What shapes as a possible game-changer for crypto-currencies is if global technology companies such as Apple, Google and Facebook decide to use their brilliant ecosystems to issue their own digital currencies.

Such digital money could be used to purchase everything from books, music and movies to a range of other goods and services. Given the reach of such companies, they have the potential to produce loyalty points, credits or a digital currency that could quickly span the world.

"Those companies are in a very strong position to issue their own currency in the future," Lim says.

He envisages a self-sustaining digital ecosystem "because once people see that there's a lot of value to be gained from that ecosystem, it means they won't mind holding on to that currency".

In their research paper, Lim and his fellow authors, Erol Kazan and Chee-Wee Tan from the Copenhagen Business School in Denmark, discovered that companies within the Bitcoin network exhibit six generic digital business models.

Their findings suggest that value-chain and value-network-driven Bitcoin business models create value through production, interfacing, matching and linking Bitcoin-related products and services.

Each service leads to a "concrete and immediate value-capture incident, materialised in the form of Bitcoin or fiat money exchange". By contrast, the Bitcoin business models in the study with a value-shop configuration create value by solving problems and providing insights.

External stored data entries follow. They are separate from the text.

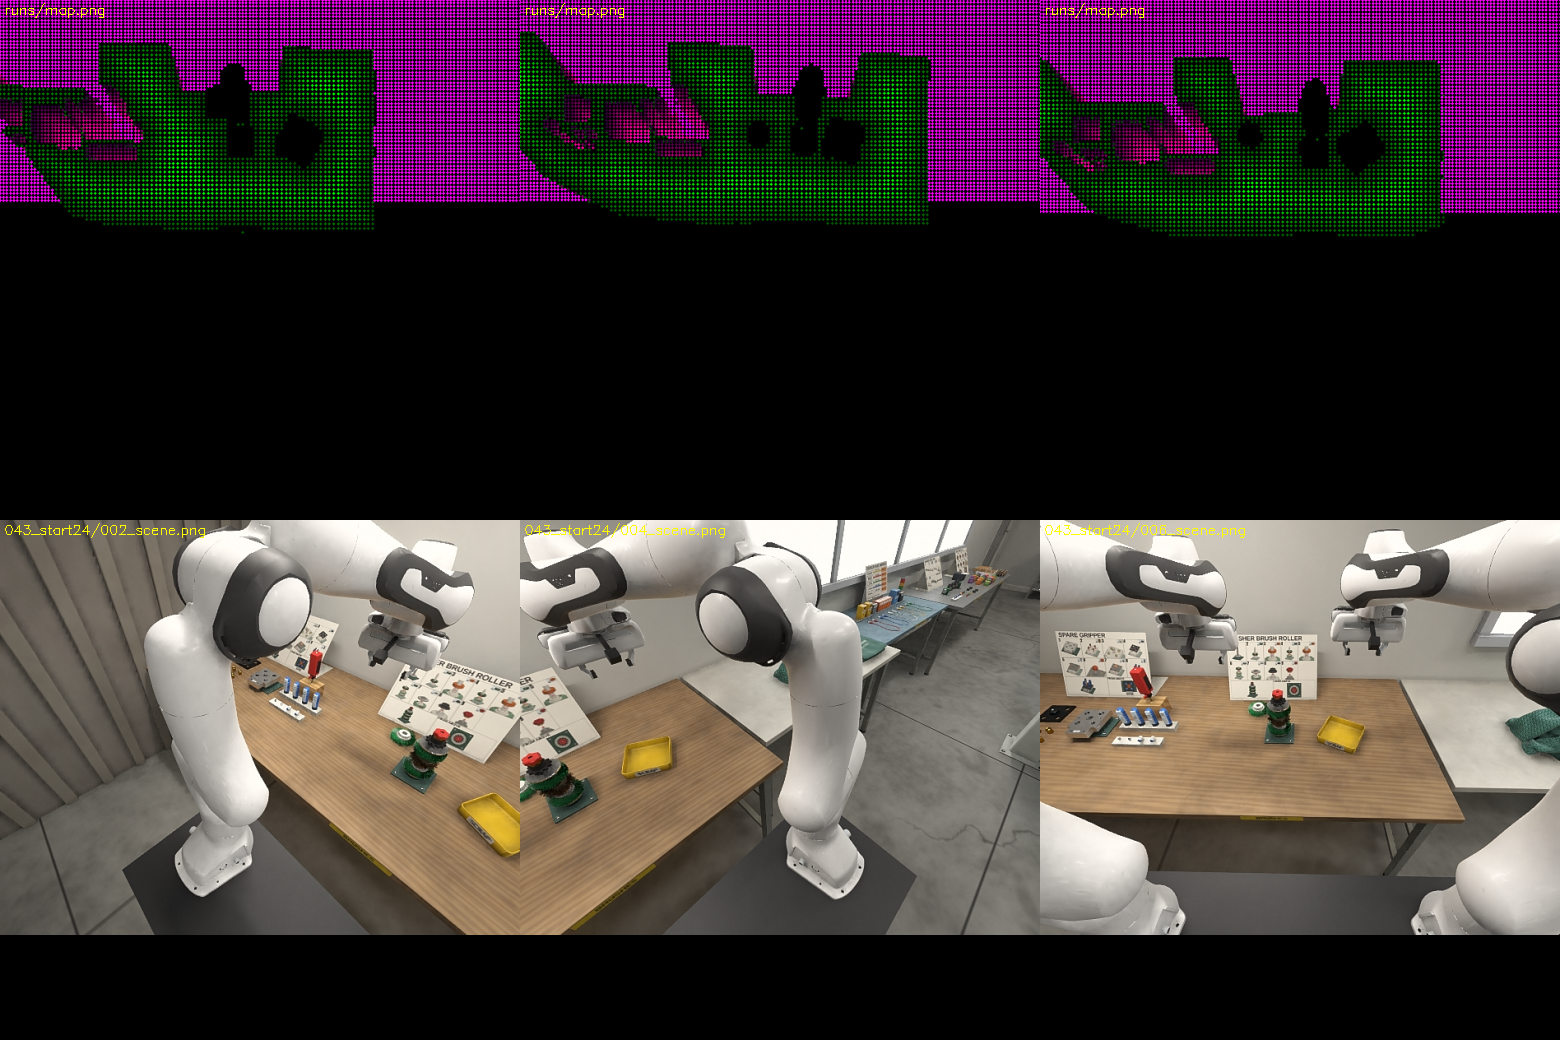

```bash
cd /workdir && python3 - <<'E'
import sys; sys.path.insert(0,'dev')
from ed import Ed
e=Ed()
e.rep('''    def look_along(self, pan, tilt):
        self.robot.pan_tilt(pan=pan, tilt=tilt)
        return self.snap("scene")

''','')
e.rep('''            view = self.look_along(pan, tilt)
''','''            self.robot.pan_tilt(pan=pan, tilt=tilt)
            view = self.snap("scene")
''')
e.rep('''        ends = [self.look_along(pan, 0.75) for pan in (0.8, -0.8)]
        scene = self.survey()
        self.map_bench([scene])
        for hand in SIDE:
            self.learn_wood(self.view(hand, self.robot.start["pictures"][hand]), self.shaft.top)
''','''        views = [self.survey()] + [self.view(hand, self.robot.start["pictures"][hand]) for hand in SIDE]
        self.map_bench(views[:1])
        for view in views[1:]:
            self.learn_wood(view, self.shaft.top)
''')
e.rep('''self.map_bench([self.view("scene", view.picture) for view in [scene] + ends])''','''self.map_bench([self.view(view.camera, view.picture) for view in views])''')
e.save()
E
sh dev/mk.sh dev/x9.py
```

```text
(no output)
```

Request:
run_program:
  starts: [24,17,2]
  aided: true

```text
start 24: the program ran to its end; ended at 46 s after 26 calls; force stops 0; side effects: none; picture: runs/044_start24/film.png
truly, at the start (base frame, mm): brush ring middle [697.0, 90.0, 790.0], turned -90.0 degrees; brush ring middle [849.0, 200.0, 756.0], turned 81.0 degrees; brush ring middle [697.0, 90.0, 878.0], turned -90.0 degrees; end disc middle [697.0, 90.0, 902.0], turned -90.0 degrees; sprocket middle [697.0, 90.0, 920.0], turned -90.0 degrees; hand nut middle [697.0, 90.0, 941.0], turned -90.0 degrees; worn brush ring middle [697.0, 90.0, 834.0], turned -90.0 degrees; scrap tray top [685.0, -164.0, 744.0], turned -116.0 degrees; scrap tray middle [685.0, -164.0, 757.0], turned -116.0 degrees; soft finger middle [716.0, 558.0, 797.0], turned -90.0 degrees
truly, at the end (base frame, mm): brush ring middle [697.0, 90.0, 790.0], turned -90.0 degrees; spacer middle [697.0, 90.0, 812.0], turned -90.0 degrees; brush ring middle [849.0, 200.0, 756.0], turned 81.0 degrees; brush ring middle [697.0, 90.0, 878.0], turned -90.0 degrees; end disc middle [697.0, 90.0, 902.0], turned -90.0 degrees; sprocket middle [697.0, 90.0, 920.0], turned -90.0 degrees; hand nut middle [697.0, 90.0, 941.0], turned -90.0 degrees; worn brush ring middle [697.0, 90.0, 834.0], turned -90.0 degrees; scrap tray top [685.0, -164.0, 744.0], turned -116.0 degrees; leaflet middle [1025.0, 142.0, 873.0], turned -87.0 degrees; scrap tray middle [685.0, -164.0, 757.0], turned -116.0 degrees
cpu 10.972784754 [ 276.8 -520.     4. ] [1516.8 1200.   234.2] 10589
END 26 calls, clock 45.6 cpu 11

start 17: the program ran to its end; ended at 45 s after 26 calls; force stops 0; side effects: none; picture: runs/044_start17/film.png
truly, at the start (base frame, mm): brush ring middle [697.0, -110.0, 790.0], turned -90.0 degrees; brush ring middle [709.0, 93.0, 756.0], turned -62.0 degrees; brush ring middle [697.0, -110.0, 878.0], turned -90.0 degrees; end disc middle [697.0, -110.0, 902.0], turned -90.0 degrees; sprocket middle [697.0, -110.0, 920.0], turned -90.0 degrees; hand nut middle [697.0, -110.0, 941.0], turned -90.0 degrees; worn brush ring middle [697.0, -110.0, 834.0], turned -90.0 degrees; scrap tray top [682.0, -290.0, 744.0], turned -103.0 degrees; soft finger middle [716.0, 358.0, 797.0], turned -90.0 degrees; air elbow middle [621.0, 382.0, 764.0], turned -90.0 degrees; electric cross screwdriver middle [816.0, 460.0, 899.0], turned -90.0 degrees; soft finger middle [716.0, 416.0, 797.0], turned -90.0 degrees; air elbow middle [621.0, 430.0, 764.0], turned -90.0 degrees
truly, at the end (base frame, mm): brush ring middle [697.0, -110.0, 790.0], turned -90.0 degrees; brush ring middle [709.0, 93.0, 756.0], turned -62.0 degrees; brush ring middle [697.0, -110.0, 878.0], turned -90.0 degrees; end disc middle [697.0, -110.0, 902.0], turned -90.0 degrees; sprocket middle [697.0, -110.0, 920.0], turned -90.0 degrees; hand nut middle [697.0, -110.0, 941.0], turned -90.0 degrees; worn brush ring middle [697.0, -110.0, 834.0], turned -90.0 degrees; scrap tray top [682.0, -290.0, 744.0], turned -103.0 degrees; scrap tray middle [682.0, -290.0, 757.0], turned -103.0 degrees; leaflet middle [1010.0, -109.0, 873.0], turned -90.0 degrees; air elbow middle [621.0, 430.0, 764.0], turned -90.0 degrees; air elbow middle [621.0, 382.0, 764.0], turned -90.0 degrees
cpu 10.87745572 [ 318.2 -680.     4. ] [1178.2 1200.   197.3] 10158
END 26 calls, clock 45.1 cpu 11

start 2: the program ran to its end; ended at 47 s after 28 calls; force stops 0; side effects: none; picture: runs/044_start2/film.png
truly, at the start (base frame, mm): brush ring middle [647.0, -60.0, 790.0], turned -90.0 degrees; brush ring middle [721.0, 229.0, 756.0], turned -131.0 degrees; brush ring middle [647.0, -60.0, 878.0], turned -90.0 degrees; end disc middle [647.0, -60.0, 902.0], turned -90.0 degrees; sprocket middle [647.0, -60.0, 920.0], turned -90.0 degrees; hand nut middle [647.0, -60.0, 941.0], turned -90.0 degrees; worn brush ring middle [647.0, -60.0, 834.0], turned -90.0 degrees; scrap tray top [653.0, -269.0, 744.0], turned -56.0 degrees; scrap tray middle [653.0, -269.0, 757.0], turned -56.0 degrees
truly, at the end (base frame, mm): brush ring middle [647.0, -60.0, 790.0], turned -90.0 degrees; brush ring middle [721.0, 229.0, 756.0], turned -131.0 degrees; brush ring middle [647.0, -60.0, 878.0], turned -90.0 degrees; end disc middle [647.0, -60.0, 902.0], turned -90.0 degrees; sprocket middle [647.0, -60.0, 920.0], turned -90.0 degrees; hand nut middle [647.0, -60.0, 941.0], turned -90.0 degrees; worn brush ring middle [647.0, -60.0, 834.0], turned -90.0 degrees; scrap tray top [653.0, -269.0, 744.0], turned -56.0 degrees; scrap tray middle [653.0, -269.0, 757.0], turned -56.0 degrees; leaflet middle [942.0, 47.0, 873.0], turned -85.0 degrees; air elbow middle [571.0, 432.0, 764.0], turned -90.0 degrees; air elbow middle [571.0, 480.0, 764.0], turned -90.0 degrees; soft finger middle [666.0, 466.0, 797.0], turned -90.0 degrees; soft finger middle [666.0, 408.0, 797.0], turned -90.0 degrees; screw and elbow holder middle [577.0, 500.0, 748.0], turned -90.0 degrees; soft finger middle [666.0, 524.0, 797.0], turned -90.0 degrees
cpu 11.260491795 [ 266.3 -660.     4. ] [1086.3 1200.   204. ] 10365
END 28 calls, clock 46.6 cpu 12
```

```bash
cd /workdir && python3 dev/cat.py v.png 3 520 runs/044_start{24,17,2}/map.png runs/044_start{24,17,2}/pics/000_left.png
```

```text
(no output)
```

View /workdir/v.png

To date, Lim says most companies have been using crypto-currencies to replicate traditional financial transactions, but more cheaply. As a result, the innovation is not being used to its full potential.

"But it will evolve as the infrastructure comes into place," he says.

Risk factors

Like any currency, Bitcoin comes with risks. The prime market danger is that Bitcoin values can fluctuate significantly. In addition, if for any reason fewer people begin to accept Bitcoin as a currency, these digital units may lose value and could become worthless.

With crypto-currency exchanges being entirely digital, they can also potentially be vulnerable to hackers, malware and operational glitches.

Despite such factors, Lim says the cross-border nature of crypto-currencies is a real strength compared with national currencies that may be subject to the vagaries of political and economic fallout.

"With a digital ecosystem it goes beyond a single country," Lim says. "The currency is simply gauged on how strong the ecosystem is."

Tan sees Bitcoin as a payment network, not purely a currency based on price. "As infrastructure grows, you will see price volatility, but it will stabilise," he says.

With criticism in the media outlining the risks and benefits of using Bitcoin, Tan notes that different players in the Bitcoin space have started to address issues around risk. Overall, he believes Bitcoin presents a more efficient, transparent system than what is on the market.

"I think a careful consideration of services will find that at least one that is purpose fit for each individual user," Tan says.

As for CoinJar, Tan acknowledges it faces challenges in an emerging digital market, but he is confident the business will play its part in the rise of an important new form of currency exchange.

"We're a consumer-focused company and most of what we do is to strive to bring high-technology financial solutions to a larger, more mainstream audience," he says

And he anticipates a bright future for crypto-currencies: "They will not replace fiat money, but they can complement and improve existing monetary systems."

Lim, too, expects such digital currencies to grow in popularity and influence as more and more merchants accept Bitcoin and the like. While crypto-currencies will inevitably evolve and potentially take other forms, he is sure of one thing – "It won't go away".